Hosted by 01.org, Intel’s Open Source Center Technology Center, the dLeyna project hosts middleware components designed to make it easy for developers to integrate DLNA functionality into applications ranging from classic digital media players to photo editing tools to podcasts.

Thanks to Cloud-dLeyna, an open source HTML5 reference application built using the dLeyna APIs, users can then stream media seamlessly among different devices such as TVs, game players or PCs.

“Using DLNA-certified components such as dLeyna has a clear value for developers, software vendors and device manufacturers, as it eventually reduces their risks when it comes to certifying their own products or software solutions with the DLNA forum,” Hatem Oueslati, dLeyna product manager with Intel’s Open Source Technology Center, told Linux.com. “In addition, it should shorten time to market for them, as the dLeyna software is robust and stable.

“Interoperability and conformance testing against the UPnP and DLNA standards is constantly checked along with the project development,” Oueslati added.

Optimized for Linux

The fact that dLeyna is an open source project has particular advantages, Oueslati pointed out.

“The source code of each of the components involved in this DLNA stack remains open source, and thus is freely accessible by the community, is open for contributions and relies on a flexible licensing scheme that enables developers, software vendors and device manufacturers to mix proprietary software with the latter components,” he explained.
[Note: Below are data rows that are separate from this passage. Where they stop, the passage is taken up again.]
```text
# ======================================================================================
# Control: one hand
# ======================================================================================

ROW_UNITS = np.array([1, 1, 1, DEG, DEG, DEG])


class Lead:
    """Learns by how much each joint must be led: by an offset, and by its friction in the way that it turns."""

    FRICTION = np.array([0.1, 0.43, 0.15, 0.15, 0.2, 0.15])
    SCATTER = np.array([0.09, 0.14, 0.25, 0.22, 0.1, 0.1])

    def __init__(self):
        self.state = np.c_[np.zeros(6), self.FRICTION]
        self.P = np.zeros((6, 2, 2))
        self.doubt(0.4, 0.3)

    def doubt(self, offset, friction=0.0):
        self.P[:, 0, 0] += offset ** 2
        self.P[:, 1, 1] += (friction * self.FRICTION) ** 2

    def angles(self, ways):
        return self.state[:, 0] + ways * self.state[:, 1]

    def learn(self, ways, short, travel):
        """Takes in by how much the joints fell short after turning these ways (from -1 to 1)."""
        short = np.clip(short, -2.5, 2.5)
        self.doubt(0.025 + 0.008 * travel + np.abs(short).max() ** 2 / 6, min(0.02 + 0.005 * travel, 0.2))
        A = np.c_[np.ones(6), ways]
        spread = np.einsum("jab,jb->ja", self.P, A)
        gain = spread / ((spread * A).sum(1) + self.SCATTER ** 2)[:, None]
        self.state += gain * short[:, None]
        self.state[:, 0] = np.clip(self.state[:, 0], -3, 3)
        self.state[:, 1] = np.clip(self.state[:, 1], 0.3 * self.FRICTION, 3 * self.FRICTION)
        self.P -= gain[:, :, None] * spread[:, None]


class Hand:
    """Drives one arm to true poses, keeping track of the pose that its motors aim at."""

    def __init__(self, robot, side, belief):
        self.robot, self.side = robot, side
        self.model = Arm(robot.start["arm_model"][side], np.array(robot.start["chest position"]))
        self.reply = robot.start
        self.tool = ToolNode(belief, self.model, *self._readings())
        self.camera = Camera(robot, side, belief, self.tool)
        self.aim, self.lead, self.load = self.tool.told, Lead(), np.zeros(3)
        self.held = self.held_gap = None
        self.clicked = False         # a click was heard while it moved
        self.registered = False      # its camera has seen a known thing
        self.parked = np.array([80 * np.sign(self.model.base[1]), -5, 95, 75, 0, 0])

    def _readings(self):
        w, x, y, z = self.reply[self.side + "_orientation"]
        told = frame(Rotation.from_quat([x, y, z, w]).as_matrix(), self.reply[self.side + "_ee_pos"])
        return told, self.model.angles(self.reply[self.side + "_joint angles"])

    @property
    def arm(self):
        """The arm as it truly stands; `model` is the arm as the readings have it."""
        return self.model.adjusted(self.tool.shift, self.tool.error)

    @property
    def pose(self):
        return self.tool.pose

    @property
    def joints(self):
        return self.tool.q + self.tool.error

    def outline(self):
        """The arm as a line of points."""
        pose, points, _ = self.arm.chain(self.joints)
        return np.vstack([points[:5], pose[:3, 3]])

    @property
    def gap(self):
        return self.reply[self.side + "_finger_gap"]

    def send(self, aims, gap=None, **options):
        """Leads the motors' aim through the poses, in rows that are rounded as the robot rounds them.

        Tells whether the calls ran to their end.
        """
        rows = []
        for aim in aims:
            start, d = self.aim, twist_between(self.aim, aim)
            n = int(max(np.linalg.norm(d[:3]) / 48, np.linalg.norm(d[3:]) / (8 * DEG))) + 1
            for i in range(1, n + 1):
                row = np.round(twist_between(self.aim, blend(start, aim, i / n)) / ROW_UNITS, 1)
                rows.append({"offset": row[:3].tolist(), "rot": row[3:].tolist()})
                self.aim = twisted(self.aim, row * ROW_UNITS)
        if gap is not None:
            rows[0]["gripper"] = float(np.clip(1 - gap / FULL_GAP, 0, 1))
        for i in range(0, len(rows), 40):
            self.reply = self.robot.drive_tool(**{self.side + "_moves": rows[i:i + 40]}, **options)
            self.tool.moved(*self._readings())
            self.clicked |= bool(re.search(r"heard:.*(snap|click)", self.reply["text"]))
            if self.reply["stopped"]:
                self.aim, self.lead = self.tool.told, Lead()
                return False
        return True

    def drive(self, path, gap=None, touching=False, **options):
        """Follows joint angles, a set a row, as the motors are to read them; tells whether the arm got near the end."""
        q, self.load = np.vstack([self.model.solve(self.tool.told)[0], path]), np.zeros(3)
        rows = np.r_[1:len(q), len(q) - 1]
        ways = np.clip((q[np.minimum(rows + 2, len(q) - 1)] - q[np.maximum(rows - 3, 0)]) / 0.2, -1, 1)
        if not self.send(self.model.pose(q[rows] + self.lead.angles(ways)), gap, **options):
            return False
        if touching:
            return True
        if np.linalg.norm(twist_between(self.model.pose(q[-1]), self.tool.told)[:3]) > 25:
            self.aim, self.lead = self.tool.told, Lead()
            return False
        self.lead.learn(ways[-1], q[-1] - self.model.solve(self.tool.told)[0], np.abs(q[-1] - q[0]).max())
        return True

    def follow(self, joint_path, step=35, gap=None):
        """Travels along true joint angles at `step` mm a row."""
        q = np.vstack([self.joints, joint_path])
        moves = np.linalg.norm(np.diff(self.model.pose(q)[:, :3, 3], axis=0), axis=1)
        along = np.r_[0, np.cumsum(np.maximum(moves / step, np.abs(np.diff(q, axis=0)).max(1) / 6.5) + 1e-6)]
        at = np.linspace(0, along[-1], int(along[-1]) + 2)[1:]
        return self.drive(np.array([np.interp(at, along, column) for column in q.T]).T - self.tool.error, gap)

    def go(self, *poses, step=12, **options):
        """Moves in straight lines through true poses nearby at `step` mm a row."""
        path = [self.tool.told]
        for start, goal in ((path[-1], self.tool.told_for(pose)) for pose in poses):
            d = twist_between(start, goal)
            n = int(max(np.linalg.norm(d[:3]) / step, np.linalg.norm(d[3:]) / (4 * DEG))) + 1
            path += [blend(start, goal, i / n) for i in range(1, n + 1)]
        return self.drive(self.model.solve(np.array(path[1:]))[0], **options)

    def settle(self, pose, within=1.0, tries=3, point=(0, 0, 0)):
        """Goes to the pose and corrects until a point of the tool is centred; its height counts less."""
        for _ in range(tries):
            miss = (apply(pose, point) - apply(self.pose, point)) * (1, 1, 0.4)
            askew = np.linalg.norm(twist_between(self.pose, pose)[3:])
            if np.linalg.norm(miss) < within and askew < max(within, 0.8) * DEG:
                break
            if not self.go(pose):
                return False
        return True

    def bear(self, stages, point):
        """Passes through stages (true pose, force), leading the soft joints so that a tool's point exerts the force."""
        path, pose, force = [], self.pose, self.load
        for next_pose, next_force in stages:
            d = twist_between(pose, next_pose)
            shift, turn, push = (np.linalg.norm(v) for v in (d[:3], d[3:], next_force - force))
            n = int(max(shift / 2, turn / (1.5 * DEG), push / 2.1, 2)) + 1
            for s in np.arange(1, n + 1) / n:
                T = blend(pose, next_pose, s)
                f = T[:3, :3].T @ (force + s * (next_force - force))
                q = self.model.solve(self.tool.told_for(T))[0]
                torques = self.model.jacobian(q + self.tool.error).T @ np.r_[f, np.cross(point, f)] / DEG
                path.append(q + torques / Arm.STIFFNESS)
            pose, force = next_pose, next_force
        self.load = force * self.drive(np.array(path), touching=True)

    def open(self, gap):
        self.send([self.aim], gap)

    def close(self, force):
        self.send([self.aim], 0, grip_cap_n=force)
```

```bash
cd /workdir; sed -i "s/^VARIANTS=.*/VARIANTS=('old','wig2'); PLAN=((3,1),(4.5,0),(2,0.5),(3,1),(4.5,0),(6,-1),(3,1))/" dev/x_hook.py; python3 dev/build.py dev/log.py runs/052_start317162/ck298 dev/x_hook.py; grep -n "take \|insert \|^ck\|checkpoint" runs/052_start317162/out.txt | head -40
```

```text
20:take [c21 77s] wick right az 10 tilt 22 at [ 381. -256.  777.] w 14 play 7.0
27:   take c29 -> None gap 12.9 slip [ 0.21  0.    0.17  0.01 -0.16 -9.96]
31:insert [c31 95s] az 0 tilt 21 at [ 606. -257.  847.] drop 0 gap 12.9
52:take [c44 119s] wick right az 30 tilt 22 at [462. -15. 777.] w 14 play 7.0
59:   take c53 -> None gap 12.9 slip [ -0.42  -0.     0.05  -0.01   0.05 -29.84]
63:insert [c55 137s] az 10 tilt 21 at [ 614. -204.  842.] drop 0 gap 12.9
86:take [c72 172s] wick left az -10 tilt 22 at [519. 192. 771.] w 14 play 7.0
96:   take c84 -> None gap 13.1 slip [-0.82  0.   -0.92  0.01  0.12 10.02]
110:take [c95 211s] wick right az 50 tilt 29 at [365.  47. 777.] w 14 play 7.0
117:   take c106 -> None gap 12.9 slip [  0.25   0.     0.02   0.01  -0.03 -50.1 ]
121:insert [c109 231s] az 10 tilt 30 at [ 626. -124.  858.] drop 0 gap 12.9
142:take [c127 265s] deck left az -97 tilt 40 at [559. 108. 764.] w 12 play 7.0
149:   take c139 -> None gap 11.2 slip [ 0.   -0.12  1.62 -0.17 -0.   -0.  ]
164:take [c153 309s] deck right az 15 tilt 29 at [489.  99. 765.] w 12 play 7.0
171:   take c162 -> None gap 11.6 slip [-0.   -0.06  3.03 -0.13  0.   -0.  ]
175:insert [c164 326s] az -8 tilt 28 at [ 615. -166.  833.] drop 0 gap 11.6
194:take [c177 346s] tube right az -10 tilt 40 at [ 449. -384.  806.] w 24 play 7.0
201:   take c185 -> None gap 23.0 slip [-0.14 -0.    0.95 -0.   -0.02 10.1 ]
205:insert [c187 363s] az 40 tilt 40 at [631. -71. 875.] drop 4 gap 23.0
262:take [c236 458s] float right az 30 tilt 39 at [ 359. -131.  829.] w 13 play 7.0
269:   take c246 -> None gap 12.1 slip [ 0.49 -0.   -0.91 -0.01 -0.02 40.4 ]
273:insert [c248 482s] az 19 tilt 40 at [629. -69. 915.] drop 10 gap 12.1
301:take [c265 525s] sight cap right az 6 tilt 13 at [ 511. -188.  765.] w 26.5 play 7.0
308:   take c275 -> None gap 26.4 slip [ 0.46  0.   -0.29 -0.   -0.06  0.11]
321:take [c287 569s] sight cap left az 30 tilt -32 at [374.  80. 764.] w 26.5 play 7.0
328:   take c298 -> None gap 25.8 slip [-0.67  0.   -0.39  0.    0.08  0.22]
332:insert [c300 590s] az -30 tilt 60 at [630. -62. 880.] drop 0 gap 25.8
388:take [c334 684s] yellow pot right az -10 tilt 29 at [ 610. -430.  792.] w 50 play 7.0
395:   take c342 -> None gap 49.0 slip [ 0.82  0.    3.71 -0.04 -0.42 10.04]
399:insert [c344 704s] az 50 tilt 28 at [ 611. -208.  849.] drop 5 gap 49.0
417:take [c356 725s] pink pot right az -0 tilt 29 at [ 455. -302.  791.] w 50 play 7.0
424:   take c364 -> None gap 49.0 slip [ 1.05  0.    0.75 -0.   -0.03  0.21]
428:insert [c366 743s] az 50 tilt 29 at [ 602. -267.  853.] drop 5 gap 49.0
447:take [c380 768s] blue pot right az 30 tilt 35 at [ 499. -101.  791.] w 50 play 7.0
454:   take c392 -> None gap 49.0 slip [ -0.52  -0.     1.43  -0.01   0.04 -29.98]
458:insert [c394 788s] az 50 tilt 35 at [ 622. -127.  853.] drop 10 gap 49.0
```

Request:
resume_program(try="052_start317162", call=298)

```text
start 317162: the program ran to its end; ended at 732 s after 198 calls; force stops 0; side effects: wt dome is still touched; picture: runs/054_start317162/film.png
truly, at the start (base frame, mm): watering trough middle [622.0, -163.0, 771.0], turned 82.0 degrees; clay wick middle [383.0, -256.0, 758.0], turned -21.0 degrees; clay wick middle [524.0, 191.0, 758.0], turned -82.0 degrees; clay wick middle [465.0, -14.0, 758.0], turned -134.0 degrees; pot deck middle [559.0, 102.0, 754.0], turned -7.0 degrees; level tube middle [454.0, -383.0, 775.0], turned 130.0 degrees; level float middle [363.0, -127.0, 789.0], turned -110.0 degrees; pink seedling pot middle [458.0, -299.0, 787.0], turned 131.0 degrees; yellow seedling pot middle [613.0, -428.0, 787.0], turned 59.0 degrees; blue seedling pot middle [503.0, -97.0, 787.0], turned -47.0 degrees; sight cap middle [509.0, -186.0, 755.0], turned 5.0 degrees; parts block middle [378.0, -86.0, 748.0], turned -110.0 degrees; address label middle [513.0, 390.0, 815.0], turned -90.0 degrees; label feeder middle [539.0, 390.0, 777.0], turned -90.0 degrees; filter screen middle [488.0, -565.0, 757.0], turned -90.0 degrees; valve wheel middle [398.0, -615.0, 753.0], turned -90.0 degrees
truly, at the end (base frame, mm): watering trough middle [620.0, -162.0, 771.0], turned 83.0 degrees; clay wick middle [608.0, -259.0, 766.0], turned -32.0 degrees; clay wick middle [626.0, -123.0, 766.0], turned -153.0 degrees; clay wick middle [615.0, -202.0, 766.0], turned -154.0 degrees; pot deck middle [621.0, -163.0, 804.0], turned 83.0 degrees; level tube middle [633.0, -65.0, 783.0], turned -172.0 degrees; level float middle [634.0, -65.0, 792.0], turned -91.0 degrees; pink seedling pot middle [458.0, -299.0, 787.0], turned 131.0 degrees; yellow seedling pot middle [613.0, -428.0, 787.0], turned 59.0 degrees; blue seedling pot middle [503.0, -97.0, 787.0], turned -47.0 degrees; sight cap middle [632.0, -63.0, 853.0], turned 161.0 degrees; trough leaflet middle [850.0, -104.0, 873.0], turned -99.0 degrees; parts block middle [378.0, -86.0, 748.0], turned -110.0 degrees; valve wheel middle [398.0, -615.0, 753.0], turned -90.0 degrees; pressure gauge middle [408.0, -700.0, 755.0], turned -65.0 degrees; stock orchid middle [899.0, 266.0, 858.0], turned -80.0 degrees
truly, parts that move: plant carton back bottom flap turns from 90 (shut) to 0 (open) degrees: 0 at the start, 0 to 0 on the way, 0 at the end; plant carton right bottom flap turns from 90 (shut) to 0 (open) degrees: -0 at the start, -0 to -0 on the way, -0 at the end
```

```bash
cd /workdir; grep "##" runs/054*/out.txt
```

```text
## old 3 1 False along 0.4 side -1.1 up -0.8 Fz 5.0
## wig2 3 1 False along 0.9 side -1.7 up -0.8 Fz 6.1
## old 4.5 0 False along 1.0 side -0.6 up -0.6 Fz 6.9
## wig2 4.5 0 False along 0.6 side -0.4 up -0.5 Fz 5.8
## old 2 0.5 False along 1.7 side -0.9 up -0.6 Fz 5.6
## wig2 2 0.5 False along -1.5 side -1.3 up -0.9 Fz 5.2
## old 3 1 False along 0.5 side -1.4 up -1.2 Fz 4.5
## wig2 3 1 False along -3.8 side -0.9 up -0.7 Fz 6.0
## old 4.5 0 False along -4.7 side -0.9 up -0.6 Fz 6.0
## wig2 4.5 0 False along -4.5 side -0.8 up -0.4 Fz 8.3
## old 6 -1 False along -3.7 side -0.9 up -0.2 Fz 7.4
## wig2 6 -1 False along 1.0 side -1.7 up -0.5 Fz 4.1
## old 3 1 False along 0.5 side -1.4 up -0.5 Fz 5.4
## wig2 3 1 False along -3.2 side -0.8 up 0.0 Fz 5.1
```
“In addition, the contributions — new-feature introductions, bug fixes and implementations of the evolutions in the DLNA/UPnP standards — are done upstream, so they remain to the benefit of the community,” Oueslati said.

Linux developers are especially likely to benefit.

“The dLeyna project offers a very easy-to-use and very high-level API to Linux native applications through D-Bus,” Oueslati explained. “This offers a language- and toolkit-neutral programming interface that can even be scriptable for testing.”

The stack has been designed and integrated for Linux, he added, including optimizing it for Linux communications frameworks ConnMan and NetworkManager, for example.

‘Greater Credibility’

dLeyna’s DLNA certification “highlights how today’s technology must support interoperability and flexibility among an array of different devices, standards, frameworks, infrastructure and other components,” Jay Lyman, a senior analyst for enterprise software at 451 Research, told Linux.com. “Certifications such as DLNA support broader use and greater credibility.”

No less important, meanwhile, is that the news “also reinforces the idea that IT organizations and their people continue to seek and leverage open source software as a way of supporting that interoperability and flexibility,” he concluded.